Emerse un palo della luce dentro il caos di quella città e aveva sin dagli esordi mostrato le rughe della bellezza, dell’intensità dello sguardo, aveva ossigenato l’aria con la poesia di immagini che avevano consentito la nascita di due singoli strepitosi, non inclusi nell’album. Non una meteora, non un inganno, non una metafora, non un affanno, bensì la necessità di una scrittura che ponesse quelle quattro anime distanti dalla confusione dello Star System.
Matt James (il batterista, il più fantasioso di quegli anni) e Kevin Miles (il bassista, quello con il tocco più delicato) passeggiavano nel tempo con i sogni e le pinte di birra, in attesa, in frenata, senza aver paura di sprecare la prima occasione che sarebbe potuta arrivare. Una sera, a un concerto, Steve Mason, giovane di una bellezza sottile e quasi nascosta, senza la sua amata chitarra, incontrò i due in un locale: l’inizio di un delirio con le rose sul capo trovava una fisicità che di lì a poco avrebbe manifestato un talento enorme. Nacquero gli abbozzi, i tavolozzi, i respiri senza parole, senza immagini. La storia, si sa, aspetta sempre un lampo, in questo caso biondo e timido, e il suo nome era Martin Rossiter, l’angelo della pianura, quella dove i palazzi e i ponti creano immagini potenti.

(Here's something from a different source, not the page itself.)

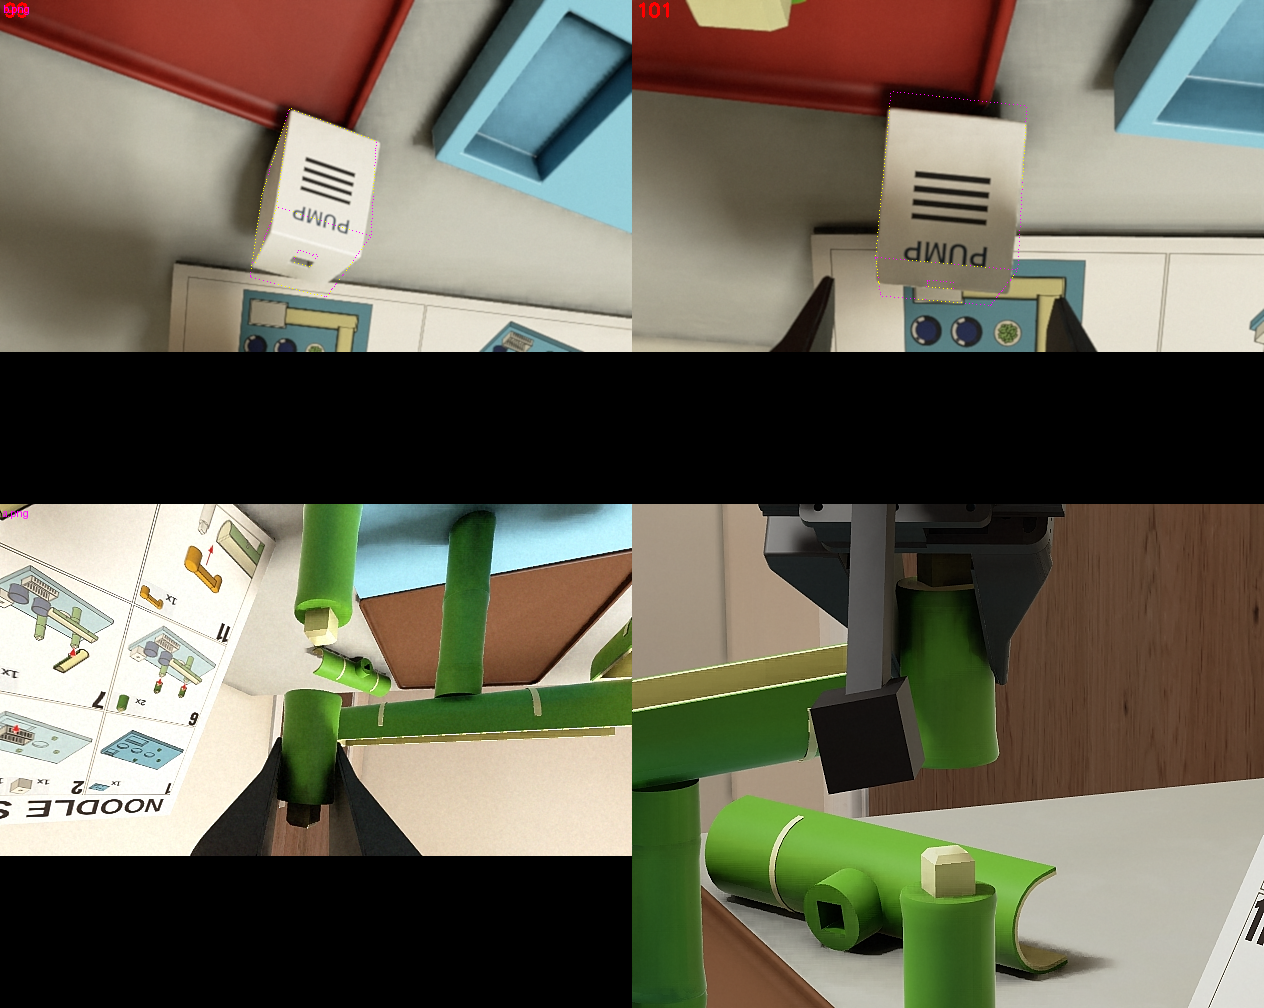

Nacque la band, e nacque Olympian, il primo folle freno, l’anticipo di quello che poi sarebbe stato il secondo album, meglio strutturato e prodotto, senza però il sudore sulla schiena.
Inquadrare le strutture di questa collezione di gocce di sudore è semplice: il pop aveva trovato un dolore giusto, la penna, non miracolata ma vera, per dettagliare lo sconforto e la solitudine cadere insieme alle lancette del Big Ben. Ma c’era tanto da fare, in quanto esisteva un mondo nel circuito Londinese che si opponeva: i Blur e i Suede dettavano legge e si doveva passare da loro per avere il lasciapassare. Ma Steve, il guerriero, il diavolo vestito di marrone chiaro, che aveva tra i denti melodie inarrivabili, cambi ritmo che, con l’immenso intuito di Matt, potevano sublimare l’arte senza tennamenti, aveva deciso di affrontare a muso duro le due band.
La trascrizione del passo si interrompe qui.